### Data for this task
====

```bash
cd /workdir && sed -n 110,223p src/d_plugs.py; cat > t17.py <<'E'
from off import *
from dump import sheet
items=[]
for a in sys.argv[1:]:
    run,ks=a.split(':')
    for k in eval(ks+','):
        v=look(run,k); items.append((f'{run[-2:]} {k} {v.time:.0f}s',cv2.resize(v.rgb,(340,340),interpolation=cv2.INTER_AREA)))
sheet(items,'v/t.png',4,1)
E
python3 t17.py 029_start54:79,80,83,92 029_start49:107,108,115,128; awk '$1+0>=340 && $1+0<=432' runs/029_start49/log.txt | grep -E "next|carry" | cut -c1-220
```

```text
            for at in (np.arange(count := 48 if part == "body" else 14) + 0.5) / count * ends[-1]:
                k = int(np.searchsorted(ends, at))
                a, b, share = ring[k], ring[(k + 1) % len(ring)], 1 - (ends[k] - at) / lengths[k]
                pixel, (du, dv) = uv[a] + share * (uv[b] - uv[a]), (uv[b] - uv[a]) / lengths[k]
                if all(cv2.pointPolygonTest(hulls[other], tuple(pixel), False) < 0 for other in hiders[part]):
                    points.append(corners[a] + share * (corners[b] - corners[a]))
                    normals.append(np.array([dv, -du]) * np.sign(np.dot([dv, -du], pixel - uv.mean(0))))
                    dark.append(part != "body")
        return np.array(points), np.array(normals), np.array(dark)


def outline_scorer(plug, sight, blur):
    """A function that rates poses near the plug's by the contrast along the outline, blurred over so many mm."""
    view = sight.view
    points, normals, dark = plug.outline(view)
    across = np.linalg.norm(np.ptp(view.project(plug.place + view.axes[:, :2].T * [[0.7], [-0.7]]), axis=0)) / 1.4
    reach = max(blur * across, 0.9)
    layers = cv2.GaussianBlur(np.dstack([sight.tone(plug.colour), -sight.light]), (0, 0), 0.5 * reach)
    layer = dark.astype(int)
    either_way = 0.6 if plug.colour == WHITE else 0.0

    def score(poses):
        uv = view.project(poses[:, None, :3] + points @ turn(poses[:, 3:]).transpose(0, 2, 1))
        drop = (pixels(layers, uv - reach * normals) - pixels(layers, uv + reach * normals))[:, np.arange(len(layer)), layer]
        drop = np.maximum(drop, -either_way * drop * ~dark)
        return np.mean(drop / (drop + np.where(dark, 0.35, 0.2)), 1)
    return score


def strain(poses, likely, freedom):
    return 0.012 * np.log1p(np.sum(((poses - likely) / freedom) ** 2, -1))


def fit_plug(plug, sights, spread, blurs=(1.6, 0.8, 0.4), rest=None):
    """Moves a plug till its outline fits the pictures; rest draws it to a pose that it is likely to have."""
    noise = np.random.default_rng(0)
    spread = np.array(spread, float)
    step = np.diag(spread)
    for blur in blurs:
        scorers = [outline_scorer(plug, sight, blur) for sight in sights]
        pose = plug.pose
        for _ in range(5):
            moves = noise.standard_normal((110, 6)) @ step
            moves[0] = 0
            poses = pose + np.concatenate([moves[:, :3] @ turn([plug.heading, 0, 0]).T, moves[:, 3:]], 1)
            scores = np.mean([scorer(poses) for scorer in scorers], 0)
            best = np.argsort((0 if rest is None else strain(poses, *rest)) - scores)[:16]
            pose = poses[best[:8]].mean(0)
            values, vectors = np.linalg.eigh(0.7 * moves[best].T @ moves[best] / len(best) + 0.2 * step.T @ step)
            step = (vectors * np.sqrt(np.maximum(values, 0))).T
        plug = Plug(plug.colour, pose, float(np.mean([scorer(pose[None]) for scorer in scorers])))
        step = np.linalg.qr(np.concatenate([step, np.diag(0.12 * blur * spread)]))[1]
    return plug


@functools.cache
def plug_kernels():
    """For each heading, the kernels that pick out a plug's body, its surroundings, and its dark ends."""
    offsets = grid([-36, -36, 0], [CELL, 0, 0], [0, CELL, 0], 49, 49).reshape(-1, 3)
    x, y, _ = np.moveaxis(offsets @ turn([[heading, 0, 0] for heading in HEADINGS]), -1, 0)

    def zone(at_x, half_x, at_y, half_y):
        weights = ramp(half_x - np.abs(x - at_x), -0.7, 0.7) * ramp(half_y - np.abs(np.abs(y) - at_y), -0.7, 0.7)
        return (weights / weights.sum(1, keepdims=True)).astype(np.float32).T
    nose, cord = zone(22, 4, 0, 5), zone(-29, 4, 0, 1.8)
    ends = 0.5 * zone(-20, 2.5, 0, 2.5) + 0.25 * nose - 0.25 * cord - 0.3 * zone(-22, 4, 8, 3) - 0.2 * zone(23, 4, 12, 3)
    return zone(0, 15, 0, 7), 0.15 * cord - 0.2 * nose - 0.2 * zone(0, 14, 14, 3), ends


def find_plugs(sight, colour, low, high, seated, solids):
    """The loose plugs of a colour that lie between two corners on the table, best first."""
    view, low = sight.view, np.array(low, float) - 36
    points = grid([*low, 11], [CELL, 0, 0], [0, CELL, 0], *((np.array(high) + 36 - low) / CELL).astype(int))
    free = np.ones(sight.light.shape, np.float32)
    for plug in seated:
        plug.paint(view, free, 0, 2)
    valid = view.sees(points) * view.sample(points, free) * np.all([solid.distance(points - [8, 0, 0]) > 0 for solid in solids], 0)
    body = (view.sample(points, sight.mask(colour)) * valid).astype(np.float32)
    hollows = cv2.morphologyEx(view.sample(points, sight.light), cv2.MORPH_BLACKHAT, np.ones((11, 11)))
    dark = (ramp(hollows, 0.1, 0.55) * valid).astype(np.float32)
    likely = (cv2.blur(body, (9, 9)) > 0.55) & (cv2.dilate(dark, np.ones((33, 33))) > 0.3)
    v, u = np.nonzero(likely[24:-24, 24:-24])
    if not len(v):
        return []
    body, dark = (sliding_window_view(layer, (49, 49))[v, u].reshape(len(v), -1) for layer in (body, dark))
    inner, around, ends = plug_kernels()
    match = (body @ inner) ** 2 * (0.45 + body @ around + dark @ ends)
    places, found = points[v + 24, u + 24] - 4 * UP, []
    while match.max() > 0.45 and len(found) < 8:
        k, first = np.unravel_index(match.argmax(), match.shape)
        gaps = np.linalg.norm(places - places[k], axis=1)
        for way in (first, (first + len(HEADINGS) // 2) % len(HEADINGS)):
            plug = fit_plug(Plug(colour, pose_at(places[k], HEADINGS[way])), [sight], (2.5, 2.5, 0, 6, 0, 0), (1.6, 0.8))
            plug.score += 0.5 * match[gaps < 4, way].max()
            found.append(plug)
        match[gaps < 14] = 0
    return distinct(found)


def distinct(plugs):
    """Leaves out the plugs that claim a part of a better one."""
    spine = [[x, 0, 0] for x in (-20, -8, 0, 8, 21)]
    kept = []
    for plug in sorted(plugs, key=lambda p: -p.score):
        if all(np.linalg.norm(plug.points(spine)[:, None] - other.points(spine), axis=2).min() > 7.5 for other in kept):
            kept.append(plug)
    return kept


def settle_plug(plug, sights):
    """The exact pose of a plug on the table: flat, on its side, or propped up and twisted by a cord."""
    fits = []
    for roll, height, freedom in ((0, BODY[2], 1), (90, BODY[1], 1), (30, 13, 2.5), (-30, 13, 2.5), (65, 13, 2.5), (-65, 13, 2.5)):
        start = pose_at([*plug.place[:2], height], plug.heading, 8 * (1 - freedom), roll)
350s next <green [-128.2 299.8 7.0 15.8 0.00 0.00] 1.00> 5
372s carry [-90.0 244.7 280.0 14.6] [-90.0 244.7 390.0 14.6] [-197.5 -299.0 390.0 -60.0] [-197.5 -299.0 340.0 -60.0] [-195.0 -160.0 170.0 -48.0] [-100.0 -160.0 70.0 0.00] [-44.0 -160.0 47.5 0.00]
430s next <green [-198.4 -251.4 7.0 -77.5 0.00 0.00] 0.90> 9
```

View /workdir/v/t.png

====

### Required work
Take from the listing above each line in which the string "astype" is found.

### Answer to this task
    layer = dark.astype(int)
        return (weights / weights.sum(1, keepdims=True)).astype(np.float32).T
    points = grid([*low, 11], [CELL, 0, 0], [0, CELL, 0], *((np.array(high) + 36 - low) / CELL).astype(int))
    body = (view.sample(points, sight.mask(colour)) * valid).astype(np.float32)
    dark = (ramp(hollows, 0.1, 0.55) * valid).astype(np.float32)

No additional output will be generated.